I disagree about bits. To talk of a sequence of bits is to use a computational abstraction. I see the physical representation itself as the key to understanding the semantics of the machine (in Searle's sense of semantics – i.e., intentionality). You could take this further and say that computation presupposes an extrinsic semantics (and that the concept of computation needs to be abandoned before trying to understand intrinsic semantics).
It seems important to take what john Searle does as the CPU in the Chinese room, and then say, OK what is the exact equivalent in an actual electronic digital computer? Not in an abstract machine, not in a Turing machine, but in the actual piece of hardware on a desk.
In the Chinese room, cards inscribed with Chinese ideograms drop through the slot in the door. Unknown to Searle these are sensible Chinese questions (he knows no Chinese). He perceives the shapes inscribed on the cards, and manipulates the cards on the basis of the shapes (presumably the rule book - the program - contains examples of the shapes, but Searle also says the rules describe the shapes). Searle reacts to the shape. But unknown to Searle, a meaning has been assigned to the shape by people outside the room.
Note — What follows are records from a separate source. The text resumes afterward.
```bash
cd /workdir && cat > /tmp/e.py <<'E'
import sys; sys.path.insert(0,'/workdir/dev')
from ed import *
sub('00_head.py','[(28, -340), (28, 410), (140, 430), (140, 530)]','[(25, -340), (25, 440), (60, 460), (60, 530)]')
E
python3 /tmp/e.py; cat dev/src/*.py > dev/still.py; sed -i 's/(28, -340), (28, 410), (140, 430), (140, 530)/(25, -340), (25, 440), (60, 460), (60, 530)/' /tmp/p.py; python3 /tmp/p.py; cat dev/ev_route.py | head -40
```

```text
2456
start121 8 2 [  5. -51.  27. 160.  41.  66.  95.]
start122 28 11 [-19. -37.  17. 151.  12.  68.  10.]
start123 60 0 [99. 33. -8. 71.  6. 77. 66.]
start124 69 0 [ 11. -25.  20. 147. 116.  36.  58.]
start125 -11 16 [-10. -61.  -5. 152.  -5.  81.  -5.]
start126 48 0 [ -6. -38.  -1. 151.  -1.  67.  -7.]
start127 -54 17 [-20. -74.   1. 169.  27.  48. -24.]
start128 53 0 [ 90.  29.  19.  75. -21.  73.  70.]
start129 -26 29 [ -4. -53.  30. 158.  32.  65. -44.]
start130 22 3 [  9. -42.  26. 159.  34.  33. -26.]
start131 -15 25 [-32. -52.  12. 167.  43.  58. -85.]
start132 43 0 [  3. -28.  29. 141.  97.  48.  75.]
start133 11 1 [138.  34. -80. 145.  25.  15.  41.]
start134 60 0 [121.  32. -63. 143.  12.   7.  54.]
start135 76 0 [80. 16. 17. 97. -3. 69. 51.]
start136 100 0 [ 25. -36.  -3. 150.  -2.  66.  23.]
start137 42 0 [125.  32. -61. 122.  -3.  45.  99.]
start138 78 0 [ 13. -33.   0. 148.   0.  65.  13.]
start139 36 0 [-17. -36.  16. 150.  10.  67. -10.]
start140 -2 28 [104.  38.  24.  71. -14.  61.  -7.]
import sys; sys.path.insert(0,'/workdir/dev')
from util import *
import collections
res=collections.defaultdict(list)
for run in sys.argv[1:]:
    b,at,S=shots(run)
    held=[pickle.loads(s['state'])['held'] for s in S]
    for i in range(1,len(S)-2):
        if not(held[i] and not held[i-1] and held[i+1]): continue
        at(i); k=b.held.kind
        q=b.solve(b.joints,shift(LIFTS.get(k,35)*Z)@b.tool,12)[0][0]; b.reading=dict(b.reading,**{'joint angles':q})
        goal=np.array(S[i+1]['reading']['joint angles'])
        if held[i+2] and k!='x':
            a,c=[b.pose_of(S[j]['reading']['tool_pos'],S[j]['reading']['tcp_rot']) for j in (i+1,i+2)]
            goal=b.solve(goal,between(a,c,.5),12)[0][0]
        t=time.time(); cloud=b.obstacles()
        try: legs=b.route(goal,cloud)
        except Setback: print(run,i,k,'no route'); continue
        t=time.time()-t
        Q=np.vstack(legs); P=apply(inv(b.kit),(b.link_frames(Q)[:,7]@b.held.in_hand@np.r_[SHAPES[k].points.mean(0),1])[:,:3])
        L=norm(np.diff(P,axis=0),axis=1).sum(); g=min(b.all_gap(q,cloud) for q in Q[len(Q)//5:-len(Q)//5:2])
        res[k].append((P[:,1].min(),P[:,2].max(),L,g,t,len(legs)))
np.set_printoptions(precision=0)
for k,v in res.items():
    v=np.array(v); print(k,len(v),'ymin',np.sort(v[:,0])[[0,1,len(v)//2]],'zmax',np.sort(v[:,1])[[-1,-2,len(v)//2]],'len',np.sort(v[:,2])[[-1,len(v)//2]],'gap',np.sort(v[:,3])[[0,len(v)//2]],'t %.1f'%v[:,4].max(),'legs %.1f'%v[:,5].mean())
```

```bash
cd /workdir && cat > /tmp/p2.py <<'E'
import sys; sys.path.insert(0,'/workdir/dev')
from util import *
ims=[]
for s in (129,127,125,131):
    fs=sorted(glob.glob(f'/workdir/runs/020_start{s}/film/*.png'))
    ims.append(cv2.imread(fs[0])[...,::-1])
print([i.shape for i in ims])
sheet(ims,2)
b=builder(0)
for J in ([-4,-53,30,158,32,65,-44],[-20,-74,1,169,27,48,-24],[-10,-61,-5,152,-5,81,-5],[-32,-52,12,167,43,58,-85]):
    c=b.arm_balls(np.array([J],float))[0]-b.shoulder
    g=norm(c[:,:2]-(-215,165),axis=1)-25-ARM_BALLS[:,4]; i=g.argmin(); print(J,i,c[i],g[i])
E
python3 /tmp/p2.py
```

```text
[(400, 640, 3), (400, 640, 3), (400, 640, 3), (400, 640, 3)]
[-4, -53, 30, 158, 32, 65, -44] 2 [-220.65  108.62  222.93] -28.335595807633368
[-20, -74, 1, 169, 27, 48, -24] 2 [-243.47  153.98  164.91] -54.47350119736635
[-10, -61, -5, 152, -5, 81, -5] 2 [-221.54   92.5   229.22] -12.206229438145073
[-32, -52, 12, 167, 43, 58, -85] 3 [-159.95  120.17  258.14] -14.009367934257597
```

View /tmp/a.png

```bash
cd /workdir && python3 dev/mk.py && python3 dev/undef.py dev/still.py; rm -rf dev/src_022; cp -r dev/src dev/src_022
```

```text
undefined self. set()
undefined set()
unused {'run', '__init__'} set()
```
Searle has no access to the meaning, but only to the shape.
The way external people assign a meaning to a shape is to first perceive the shape then go through a mental process of assigning meaning (learning the meaning, and there's more than one way to do this). This learning can be regarded as creating instances of a 2-term relation. One term is the shape, the other the meaning.
So, what's the exact equivalent in the electronic digital computer, if the Chinese room accurately reflects the essentials of the computer? The CPU receives clocked voltage levels. Unknown to the CPU, the clocked voltage levels have been assigned meanings by people outside the computer.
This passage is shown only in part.